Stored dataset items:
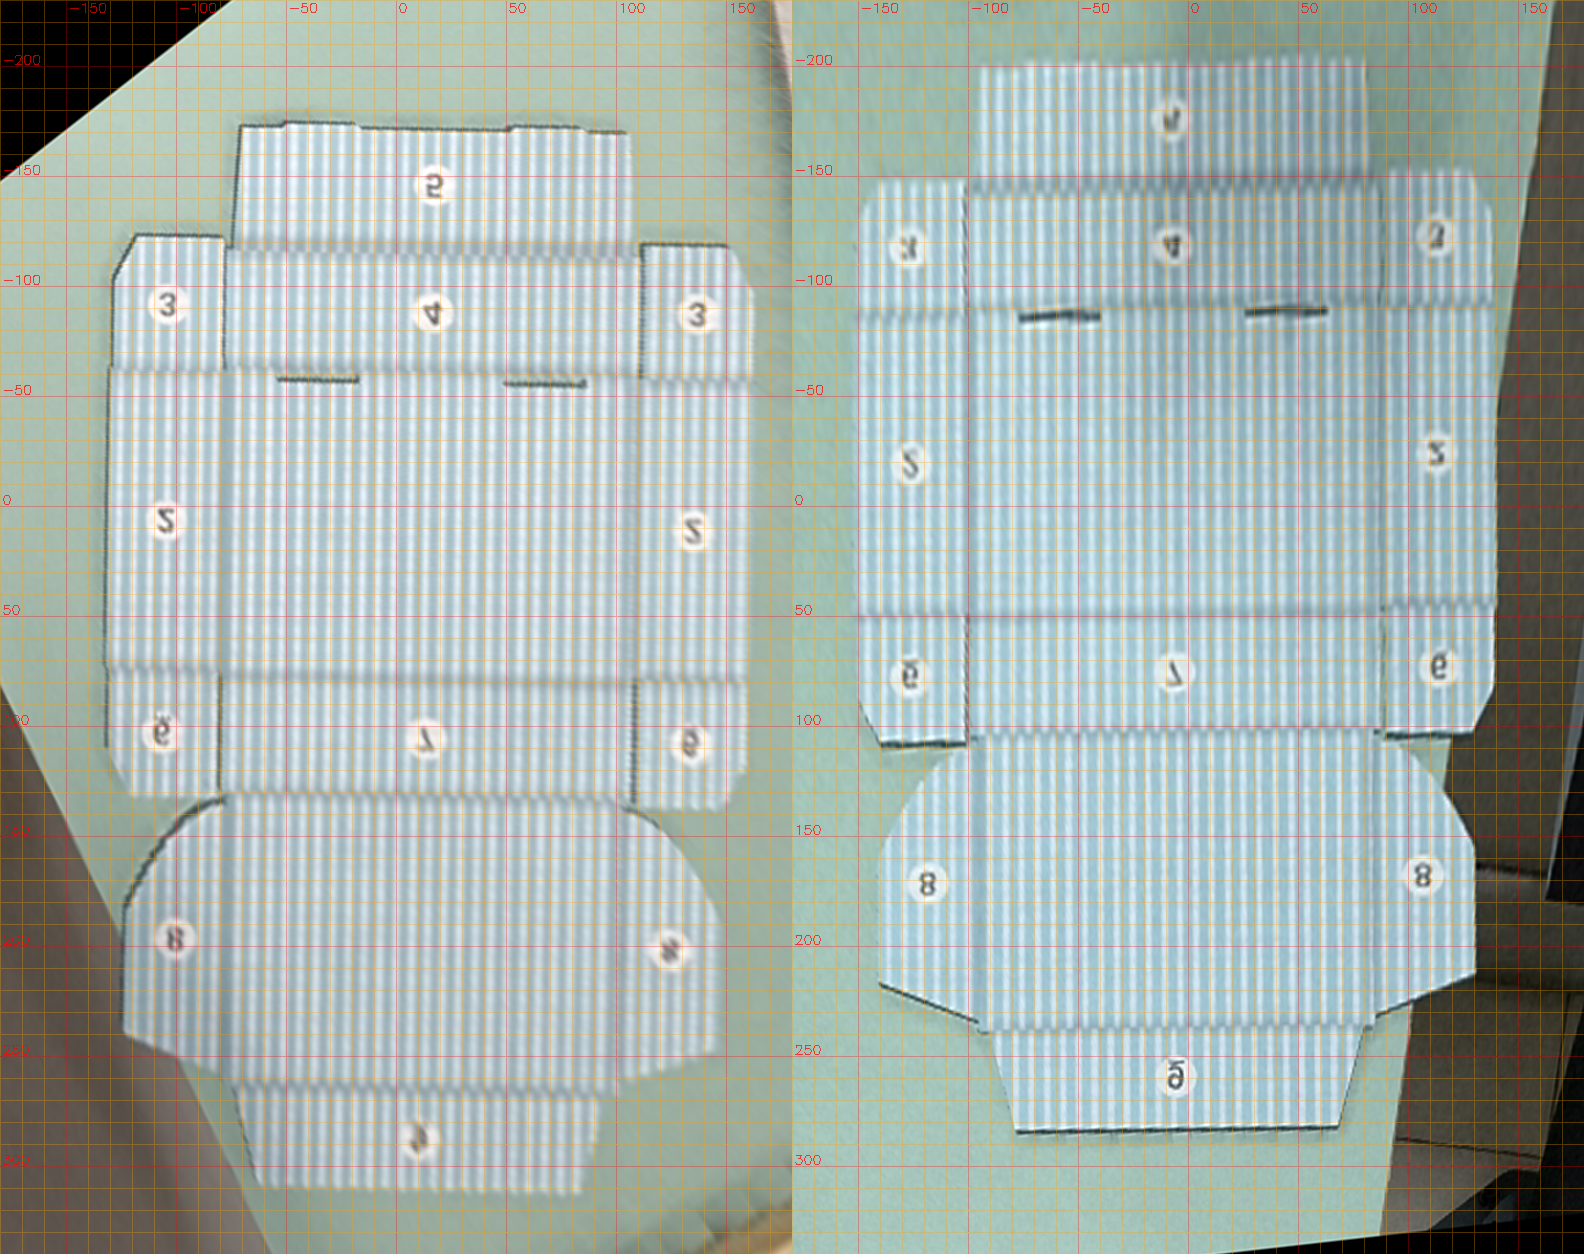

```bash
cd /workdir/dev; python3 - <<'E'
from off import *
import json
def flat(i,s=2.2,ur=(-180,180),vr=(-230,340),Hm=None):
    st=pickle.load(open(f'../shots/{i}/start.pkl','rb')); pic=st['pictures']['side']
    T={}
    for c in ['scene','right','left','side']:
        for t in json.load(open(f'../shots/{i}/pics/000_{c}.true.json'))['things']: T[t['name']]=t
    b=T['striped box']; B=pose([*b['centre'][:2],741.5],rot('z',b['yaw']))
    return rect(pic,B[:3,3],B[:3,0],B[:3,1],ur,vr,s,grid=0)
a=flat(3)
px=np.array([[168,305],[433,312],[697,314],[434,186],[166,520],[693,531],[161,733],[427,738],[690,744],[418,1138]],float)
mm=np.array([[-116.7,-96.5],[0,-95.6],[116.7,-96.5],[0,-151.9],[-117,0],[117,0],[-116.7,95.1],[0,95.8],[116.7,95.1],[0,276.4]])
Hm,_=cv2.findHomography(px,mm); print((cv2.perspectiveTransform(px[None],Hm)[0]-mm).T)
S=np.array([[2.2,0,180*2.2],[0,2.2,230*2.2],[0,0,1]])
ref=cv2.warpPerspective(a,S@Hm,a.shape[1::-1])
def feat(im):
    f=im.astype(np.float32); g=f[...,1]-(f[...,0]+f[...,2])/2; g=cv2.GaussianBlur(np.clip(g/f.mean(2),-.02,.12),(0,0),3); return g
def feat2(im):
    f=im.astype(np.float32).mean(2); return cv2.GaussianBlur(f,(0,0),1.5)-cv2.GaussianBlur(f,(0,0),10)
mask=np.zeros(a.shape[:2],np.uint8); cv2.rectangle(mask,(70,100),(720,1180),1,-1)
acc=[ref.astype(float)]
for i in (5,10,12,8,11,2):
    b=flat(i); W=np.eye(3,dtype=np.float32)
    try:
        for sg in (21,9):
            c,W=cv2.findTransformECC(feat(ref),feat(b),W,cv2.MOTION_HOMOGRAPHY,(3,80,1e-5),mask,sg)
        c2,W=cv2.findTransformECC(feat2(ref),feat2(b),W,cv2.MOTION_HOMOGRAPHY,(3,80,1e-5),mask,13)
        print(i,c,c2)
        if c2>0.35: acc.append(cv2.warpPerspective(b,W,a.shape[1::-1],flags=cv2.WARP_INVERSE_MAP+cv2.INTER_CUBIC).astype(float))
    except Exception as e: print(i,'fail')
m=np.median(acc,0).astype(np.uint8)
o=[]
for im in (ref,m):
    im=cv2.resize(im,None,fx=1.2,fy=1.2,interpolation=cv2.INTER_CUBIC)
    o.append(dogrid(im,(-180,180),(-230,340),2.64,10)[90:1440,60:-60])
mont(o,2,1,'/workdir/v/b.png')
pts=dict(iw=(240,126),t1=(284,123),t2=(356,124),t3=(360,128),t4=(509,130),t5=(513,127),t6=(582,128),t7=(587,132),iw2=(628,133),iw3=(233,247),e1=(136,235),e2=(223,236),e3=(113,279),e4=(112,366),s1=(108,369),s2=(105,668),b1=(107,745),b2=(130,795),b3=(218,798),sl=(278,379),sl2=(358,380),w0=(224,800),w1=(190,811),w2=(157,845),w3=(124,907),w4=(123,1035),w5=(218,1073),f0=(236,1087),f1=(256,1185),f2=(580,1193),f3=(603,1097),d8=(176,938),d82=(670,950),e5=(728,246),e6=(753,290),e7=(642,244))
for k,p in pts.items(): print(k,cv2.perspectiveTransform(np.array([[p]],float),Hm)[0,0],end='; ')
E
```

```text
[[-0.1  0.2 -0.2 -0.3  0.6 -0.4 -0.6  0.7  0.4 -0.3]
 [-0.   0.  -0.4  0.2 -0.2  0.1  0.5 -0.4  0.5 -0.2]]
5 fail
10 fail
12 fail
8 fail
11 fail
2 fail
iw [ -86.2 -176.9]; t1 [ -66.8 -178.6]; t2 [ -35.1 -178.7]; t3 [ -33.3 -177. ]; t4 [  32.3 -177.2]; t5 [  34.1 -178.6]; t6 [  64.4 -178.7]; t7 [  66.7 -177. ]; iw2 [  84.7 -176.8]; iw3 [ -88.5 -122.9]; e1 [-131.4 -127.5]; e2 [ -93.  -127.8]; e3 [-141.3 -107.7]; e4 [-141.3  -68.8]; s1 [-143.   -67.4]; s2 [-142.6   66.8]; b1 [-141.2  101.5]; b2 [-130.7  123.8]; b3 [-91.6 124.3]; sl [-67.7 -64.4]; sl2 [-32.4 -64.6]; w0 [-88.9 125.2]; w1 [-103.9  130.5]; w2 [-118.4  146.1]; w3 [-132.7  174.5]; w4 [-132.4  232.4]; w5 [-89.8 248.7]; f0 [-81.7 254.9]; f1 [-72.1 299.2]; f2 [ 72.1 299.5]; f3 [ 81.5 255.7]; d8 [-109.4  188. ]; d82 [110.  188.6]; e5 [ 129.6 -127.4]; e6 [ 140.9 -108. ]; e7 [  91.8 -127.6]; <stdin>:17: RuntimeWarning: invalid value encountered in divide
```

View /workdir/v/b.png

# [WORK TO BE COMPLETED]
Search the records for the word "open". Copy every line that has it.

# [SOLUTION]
    st=pickle.load(open(f'../shots/{i}/start.pkl','rb')); pic=st['pictures']['side']
        for t in json.load(open(f'../shots/{i}/pics/000_{c}.true.json'))['things']: T[t['name']]=t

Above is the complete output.